Monday, January 9, 2017

Kronstadt rebellion (March 1921)

https://en.wikipedia.org/wiki/Kronstadt_rebellion

Impact

In 1939, Isaac Don Levine introduced Whittaker Chambers to Walter Krivitsky in New York City. First, Krivitsky asked, "Is the Soviet Government a fascist government?" to which Chambers assented, "You are right, and Kronstadt was the turning point." Chambers explained:
From Kronstadt during the Bolshevik Revolution in 1917, the sailors of the Baltic Fleet had steamed their cruisers to aid the Communists in capturing Petrograd. Their aid had been decisive.... They were the first Communists to realize their mistake and the first to try to correct it.
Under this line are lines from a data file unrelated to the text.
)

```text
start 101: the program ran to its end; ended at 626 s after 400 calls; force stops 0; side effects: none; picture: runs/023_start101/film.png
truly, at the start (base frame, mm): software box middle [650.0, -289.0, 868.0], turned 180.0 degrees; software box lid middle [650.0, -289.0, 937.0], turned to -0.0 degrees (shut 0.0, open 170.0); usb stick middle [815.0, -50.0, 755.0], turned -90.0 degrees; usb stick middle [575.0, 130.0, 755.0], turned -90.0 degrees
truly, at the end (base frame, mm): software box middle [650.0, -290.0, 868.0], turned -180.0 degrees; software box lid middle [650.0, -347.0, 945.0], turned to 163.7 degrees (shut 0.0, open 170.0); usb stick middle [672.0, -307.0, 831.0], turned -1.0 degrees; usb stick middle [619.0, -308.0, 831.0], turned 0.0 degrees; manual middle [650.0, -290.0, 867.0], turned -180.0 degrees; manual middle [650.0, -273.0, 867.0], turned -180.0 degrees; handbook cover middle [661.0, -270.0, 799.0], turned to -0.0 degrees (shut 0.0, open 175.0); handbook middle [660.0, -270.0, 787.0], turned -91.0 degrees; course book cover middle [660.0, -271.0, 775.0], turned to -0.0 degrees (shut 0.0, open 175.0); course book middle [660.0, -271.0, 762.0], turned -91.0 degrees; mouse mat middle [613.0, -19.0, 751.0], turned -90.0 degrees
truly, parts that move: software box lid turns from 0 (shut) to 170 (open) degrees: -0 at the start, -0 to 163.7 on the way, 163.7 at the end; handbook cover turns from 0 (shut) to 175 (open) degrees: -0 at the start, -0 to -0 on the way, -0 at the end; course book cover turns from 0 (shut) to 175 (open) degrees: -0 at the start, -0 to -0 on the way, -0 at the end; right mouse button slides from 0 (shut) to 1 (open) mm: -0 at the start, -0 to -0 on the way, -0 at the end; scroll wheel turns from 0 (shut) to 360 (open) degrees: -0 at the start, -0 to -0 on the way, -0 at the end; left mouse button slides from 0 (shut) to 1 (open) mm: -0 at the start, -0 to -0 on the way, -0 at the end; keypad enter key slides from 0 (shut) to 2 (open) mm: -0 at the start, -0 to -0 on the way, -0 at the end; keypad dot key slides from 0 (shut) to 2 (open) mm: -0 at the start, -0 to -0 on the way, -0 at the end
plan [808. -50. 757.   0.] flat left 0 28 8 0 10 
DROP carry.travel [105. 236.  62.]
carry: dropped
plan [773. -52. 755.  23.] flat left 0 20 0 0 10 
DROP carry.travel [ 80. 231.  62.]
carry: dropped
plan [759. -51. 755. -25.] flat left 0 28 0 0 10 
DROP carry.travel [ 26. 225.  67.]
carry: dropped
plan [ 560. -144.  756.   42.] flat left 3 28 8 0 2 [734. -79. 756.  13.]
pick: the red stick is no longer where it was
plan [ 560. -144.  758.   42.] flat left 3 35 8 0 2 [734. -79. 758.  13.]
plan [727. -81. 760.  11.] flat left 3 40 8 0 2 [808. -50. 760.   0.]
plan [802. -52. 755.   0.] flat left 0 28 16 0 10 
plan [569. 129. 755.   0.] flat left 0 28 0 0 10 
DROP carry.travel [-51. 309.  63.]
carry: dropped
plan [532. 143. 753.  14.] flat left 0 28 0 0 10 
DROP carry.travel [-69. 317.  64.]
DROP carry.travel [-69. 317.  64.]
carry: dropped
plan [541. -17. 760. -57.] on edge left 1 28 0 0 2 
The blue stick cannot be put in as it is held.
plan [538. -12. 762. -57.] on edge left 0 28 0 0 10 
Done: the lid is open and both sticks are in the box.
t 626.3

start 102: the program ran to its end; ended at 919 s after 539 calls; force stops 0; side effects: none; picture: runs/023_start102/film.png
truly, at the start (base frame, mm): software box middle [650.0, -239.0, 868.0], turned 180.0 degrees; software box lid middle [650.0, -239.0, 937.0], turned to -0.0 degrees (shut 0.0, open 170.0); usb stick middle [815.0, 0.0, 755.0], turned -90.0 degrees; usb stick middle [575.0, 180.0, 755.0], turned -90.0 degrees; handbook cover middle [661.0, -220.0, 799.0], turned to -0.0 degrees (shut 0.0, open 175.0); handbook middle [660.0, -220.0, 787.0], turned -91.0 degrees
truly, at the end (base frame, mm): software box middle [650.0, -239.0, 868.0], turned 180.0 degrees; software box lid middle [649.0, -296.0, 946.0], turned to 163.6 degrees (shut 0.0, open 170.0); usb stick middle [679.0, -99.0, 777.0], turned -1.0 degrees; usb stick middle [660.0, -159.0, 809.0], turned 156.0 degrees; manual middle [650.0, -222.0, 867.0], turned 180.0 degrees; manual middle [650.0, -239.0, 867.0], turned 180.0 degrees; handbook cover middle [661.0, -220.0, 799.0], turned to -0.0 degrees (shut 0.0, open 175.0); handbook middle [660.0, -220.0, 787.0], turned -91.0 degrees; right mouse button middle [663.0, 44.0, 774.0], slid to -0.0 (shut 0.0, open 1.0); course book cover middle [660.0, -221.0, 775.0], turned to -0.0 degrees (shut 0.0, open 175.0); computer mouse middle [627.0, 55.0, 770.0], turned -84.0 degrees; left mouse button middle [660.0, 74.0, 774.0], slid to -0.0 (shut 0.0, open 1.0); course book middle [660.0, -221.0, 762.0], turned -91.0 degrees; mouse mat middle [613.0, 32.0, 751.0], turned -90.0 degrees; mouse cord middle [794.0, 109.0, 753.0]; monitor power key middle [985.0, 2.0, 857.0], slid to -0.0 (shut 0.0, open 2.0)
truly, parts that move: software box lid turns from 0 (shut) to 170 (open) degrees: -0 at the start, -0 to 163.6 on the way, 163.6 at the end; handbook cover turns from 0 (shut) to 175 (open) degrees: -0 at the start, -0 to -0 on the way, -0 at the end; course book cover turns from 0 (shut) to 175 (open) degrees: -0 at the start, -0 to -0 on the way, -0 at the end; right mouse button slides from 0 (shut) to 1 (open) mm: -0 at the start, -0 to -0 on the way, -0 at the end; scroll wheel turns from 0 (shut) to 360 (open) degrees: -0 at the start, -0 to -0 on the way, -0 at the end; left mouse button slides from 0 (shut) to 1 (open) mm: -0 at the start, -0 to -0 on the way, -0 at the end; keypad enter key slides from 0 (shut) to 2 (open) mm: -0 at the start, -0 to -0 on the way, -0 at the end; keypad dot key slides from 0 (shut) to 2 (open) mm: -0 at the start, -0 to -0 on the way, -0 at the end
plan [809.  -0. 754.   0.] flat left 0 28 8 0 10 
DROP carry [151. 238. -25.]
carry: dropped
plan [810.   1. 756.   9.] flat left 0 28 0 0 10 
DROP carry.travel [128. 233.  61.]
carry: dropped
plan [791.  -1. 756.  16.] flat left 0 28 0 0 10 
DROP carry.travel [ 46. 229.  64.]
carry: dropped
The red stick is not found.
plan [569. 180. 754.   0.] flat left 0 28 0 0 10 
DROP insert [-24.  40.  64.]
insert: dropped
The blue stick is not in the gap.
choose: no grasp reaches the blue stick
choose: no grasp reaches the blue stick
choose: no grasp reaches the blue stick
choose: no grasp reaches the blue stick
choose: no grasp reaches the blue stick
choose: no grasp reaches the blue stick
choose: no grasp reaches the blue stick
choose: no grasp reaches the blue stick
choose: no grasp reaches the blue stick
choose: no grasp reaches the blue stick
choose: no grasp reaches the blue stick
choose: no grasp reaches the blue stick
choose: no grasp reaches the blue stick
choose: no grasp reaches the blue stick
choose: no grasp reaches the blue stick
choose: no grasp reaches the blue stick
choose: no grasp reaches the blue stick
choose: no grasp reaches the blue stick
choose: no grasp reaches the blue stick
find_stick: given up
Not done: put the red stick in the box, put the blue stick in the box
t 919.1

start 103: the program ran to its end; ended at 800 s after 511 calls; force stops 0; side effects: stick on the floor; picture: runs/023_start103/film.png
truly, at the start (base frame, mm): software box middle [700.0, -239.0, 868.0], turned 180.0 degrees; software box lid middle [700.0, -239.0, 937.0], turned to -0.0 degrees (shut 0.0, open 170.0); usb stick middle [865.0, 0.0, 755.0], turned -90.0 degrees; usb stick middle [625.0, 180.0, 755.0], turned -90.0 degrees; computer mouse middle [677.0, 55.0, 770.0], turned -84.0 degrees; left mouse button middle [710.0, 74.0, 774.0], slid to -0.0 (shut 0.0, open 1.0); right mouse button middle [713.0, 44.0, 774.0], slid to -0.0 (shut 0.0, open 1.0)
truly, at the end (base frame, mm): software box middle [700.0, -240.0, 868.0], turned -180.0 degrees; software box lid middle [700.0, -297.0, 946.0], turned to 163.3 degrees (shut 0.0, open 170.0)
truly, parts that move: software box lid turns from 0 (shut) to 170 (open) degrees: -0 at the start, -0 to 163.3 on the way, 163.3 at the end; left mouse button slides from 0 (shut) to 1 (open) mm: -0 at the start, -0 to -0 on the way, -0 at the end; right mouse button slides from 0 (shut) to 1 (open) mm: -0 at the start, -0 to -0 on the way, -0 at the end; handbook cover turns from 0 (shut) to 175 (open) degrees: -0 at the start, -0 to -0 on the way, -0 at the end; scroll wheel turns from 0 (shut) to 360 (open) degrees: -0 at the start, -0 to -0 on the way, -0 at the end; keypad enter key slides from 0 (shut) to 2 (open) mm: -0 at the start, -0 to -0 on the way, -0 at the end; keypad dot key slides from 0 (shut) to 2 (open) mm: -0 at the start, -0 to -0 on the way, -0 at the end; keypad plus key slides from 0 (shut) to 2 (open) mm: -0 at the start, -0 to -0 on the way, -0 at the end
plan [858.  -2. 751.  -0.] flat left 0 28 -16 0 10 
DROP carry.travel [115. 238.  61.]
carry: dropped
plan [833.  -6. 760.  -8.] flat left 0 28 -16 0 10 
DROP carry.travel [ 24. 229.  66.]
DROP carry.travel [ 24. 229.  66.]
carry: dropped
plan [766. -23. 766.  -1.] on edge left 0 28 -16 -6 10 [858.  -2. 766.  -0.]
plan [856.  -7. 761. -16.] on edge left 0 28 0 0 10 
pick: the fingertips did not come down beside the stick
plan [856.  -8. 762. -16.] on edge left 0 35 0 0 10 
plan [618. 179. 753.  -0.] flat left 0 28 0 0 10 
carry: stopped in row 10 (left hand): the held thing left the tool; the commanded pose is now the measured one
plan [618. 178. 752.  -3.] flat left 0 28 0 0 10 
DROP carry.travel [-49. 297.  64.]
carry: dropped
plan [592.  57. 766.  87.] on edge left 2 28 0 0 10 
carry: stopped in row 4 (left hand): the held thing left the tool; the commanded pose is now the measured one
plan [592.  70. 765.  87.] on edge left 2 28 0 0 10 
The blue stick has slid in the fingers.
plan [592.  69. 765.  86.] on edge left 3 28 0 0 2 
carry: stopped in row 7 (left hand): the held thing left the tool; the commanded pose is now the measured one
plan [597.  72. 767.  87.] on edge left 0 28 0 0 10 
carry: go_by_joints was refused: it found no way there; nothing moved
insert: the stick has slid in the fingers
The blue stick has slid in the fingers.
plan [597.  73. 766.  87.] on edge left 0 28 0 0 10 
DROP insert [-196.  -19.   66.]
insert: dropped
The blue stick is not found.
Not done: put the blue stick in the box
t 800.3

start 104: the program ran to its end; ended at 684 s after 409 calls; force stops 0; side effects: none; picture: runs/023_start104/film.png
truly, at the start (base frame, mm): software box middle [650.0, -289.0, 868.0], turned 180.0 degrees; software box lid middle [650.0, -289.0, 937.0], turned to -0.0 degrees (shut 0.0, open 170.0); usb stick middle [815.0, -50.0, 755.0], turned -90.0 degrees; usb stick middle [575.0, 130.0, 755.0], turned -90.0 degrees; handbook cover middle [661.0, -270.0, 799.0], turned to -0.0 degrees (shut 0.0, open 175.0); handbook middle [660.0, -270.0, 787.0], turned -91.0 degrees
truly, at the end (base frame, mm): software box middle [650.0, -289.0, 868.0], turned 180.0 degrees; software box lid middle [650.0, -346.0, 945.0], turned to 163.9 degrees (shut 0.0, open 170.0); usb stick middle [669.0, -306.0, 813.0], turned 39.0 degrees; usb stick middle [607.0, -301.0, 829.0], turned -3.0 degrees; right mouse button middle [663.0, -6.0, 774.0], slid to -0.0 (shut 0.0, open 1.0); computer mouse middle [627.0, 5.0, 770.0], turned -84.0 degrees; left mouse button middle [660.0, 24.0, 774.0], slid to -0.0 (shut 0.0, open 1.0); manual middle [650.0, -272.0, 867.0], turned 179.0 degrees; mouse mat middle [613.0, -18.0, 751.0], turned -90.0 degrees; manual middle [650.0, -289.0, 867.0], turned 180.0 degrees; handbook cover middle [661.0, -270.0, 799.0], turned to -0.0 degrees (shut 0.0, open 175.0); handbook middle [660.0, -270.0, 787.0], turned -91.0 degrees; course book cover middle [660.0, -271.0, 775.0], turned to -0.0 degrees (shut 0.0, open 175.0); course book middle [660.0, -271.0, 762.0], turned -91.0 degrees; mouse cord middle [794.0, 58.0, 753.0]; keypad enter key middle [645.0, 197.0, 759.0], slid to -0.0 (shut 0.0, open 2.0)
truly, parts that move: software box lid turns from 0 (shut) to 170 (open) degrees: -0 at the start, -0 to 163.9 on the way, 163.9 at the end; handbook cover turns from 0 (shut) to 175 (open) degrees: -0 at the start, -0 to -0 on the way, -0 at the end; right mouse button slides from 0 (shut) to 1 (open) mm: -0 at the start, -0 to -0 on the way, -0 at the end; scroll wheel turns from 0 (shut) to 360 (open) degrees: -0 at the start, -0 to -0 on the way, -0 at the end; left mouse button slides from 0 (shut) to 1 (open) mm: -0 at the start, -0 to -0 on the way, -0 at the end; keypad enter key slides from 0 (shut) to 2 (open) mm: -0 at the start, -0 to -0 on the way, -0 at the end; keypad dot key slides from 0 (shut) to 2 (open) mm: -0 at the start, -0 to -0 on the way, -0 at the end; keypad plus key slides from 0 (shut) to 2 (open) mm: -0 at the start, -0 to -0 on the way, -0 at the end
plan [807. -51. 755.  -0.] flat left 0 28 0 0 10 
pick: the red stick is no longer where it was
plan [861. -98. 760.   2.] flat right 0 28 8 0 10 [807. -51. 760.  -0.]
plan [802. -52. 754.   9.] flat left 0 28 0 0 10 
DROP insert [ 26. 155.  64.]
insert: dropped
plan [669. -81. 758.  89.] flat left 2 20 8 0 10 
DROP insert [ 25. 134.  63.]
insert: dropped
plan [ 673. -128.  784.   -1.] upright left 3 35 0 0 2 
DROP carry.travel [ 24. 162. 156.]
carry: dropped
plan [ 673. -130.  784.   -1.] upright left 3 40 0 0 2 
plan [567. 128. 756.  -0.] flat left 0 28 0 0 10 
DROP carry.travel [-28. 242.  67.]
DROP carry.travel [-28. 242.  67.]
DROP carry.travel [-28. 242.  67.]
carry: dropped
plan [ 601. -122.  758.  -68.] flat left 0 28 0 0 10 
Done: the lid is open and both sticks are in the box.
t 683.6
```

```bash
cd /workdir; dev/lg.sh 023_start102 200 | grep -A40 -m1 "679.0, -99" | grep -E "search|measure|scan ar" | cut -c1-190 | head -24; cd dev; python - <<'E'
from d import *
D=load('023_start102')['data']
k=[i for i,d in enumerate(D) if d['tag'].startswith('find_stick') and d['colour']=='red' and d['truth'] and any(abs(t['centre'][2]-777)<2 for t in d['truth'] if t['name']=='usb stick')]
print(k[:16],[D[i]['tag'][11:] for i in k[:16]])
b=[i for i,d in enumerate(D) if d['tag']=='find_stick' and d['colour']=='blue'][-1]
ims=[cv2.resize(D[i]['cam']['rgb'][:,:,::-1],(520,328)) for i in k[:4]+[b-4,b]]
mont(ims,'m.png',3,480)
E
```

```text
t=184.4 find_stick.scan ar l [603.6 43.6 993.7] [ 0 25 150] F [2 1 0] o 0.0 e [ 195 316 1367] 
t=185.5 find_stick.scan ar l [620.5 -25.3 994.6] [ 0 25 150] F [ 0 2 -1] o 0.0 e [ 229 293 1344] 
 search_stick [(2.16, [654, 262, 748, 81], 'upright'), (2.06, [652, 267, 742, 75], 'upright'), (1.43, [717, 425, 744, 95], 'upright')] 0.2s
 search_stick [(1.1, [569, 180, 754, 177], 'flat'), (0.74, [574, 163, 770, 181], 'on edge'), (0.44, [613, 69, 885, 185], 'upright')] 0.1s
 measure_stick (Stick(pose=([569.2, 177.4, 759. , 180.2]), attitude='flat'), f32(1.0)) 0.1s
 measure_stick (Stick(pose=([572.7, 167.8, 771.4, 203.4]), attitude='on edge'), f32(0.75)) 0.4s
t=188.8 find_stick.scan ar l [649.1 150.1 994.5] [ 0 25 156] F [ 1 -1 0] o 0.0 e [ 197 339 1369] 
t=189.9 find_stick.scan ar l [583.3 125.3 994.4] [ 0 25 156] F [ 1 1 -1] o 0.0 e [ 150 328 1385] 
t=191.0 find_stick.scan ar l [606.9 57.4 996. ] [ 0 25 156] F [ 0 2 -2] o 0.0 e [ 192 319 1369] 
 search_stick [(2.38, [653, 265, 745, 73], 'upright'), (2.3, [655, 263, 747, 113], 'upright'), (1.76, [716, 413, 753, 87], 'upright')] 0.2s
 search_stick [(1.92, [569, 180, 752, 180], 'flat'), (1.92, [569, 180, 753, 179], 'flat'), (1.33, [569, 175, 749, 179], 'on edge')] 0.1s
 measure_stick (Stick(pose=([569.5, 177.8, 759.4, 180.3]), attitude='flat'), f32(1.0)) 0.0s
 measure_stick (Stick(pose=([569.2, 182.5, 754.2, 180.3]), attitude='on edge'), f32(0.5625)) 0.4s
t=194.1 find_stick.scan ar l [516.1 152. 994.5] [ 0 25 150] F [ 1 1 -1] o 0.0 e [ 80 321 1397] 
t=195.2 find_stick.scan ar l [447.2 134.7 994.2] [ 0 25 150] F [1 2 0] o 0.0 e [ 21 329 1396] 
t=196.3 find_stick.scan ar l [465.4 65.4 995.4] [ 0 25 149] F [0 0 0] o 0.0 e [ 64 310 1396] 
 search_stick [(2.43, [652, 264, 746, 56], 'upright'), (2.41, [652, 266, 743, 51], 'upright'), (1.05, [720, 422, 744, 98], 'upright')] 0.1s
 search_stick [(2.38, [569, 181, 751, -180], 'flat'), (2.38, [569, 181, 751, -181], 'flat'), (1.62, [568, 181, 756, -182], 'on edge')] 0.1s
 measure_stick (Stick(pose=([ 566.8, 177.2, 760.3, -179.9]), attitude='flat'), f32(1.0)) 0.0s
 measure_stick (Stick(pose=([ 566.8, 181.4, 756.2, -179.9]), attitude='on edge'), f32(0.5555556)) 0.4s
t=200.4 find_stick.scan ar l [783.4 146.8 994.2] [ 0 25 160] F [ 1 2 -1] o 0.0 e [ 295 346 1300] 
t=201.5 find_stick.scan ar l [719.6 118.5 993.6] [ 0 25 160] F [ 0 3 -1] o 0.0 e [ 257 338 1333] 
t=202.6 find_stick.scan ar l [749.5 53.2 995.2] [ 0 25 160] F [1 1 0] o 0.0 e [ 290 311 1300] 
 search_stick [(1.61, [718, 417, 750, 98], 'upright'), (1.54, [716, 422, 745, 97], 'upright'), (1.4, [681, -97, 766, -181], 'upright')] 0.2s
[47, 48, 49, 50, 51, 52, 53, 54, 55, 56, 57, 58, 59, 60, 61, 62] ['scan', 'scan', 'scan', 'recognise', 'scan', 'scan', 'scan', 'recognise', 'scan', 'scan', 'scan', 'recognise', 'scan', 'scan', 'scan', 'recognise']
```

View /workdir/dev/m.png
When they saw that Communism meant terror and tyranny, they called for the overthrow of the Communist Government and for a time imperiled it. They were bloodily destroyed or sent into Siberian slavery by Communist troops led in person by the Commissar of War, Leon Trotsky, and by Marshal Tukhachevsky, one of whom was later assassinated, the other executed, by the regime they then saved. Krivitsky meant that by the decision to destroy the Kronstadt sailors, and by its cold-blooded action in doing so, Communism had made the choice that changed it from benevolent socialism to malignant fascism.[31]
The 1949 book The God That Failed contains Louis Fischer's definition of "Kronstadt" as the moment in which communists or fellow travelers decide not just to leave the Communist Party but to oppose it as anti-communists. Editor Richard Crossman said in the book's introduction: "The Kronstadt rebels called for Soviet power free from Bolshevik dominance" (p. x). After describing the actual Kronstadt rebellion, Fischer spent many pages applying the concept to subsequent former-communists—including himself: "What counts decisively is the 'Kronstadt'. Until its advent, one might waver emotionally or doubt intellectually or even reject the cause altogether in one's mind, and yet refuse to attack it. I had no 'Kronstadt' for many years." (p. 204).